Based on Voyager’s understanding that because this option did not include rights in the U.S., Sanofi Genzyme informed Voyager that it has decided not to exercise its rights to this program.
As a result, Voyager gains full worldwide development and commercial rights to VY-AADC for the treatment of advanced Parkinson’s disease.
“We are very pleased to gain full worldwide rights to our Parkinson’s disease program that recently demonstrated robust and durable clinical effects from the ongoing Phase 1b trial,” said Steven Paul, M.D., Voyager’s president and chief executive officer.
“Sanofi Genzyme remains an important collaborator for Voyager, and we remain fully committed to progressing our Huntington’s disease and Friedreich’s ataxia programs under the ongoing collaboration. There is a significant unmet need for Parkinson’s disease patients, particularly during the advanced stages of the disease where there are hundreds of thousands of patients globally.
“With a one-time administration that has been well tolerated, VY-AADC could penetrate the estimated 10,000 deep brain stimulation procedures worldwide each year for Parkinson’s disease and the further tens of thousands of advanced patients who do not elect to undergo deep brain stimulation.

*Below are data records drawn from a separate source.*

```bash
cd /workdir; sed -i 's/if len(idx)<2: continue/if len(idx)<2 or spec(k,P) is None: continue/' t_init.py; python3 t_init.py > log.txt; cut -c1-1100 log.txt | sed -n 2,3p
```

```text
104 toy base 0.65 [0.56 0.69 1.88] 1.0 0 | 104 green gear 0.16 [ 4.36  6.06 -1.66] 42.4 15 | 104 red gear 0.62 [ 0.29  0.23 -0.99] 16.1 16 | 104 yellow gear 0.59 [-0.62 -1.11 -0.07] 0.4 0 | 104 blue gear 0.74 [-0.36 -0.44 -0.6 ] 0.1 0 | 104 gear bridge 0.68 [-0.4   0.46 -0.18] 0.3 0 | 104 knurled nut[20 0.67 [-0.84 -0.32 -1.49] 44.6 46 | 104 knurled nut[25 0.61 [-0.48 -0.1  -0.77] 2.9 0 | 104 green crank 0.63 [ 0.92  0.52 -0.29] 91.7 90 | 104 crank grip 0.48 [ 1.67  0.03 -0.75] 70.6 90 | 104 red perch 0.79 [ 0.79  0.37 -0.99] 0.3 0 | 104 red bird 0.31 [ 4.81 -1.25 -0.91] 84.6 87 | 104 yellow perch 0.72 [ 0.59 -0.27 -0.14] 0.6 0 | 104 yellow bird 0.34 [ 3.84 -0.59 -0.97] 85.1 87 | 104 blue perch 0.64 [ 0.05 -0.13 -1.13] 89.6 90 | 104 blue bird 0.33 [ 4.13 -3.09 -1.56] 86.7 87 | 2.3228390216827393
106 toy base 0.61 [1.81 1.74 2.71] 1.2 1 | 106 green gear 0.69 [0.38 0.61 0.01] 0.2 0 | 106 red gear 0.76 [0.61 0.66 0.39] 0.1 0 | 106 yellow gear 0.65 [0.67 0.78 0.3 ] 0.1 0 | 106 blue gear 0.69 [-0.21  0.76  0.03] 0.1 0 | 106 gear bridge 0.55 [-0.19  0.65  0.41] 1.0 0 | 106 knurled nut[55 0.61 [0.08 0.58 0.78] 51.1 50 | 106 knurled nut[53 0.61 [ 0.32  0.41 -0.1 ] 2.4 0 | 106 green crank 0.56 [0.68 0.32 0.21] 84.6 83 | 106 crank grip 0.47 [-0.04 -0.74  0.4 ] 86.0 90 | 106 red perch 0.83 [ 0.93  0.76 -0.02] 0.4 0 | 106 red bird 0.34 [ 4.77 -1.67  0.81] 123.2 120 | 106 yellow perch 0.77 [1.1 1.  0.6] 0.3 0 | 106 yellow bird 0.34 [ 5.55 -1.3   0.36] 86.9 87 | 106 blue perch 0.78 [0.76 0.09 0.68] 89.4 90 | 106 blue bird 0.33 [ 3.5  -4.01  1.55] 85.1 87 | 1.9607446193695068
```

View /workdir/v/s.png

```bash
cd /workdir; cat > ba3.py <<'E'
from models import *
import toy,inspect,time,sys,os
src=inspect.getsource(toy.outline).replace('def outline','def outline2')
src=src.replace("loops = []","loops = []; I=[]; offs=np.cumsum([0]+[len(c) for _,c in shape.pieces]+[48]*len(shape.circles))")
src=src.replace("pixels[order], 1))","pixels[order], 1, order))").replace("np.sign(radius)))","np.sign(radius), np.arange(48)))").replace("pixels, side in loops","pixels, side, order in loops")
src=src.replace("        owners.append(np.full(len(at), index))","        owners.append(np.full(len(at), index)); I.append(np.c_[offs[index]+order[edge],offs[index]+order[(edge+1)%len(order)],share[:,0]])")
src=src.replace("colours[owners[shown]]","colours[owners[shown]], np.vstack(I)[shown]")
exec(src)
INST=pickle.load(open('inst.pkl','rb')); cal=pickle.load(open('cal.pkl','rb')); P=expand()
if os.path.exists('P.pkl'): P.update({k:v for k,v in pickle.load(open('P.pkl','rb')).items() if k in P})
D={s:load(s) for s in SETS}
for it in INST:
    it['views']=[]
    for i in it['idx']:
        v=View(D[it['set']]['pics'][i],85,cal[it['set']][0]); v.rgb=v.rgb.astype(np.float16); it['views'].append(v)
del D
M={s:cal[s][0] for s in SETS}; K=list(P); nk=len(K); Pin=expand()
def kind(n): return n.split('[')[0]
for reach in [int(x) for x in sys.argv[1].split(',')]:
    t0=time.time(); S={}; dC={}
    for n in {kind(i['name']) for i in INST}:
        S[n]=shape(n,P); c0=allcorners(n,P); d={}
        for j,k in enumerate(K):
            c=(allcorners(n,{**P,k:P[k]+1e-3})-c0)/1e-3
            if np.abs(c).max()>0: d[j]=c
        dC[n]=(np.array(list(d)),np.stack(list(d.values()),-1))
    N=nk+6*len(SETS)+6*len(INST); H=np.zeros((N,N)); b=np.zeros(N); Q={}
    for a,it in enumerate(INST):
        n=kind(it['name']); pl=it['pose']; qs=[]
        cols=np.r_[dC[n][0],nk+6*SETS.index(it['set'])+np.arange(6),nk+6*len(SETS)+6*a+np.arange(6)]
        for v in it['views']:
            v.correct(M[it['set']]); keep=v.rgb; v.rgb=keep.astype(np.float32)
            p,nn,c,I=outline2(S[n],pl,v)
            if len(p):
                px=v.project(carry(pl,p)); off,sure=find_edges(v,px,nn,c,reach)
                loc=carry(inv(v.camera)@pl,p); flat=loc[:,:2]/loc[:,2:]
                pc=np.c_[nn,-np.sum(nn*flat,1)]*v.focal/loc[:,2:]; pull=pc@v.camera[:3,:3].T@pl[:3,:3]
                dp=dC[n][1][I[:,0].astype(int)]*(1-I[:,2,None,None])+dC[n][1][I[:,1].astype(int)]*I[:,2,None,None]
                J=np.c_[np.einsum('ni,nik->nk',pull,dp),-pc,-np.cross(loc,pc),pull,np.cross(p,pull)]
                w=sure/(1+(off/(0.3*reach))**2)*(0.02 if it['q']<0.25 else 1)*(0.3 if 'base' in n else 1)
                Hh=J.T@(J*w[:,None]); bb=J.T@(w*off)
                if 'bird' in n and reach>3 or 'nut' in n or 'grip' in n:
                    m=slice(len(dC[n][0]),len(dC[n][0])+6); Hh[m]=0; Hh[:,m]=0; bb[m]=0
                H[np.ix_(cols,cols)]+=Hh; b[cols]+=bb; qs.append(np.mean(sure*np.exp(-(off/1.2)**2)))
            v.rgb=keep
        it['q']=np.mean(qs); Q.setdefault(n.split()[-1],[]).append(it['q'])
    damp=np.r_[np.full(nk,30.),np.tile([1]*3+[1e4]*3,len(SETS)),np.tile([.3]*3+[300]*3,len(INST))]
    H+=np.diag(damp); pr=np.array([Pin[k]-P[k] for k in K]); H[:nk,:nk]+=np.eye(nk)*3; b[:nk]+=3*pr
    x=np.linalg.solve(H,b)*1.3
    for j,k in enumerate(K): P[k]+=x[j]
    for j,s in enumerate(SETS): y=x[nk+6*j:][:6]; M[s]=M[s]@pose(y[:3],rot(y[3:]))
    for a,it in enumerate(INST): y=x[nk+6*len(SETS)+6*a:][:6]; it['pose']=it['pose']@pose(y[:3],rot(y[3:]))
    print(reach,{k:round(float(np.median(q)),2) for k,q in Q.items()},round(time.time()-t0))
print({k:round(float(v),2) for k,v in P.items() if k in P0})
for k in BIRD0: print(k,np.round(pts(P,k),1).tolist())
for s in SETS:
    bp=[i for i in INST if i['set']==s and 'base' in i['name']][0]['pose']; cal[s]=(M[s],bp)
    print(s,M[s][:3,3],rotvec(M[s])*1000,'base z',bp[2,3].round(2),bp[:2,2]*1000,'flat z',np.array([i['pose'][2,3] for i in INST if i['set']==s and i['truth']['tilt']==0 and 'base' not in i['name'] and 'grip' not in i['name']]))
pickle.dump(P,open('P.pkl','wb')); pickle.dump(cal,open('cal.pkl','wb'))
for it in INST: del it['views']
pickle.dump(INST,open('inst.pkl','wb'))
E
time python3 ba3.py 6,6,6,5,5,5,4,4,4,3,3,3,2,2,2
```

“We are pleased to progress this exciting program towards the planned start of the global, pivotal Phase 2-3 program later this year. We plan to describe our next steps with our Parkinson’s program, and other corporate highlights, at our upcoming third quarter conference call.”
Voyager’s total cash, cash equivalents, and marketable debt securities as of June 30, 2017 were $141.3 million.
Based on the company’s current operating plan, Voyager continues to expect to end 2017 with total cash, cash equivalents, and marketable debt securities of approximately $90 million to $100 million and continues to project that its existing cash, cash equivalents, and marketable debt securities will be sufficient to fund operating expenses and capital expenditure requirements into 2019.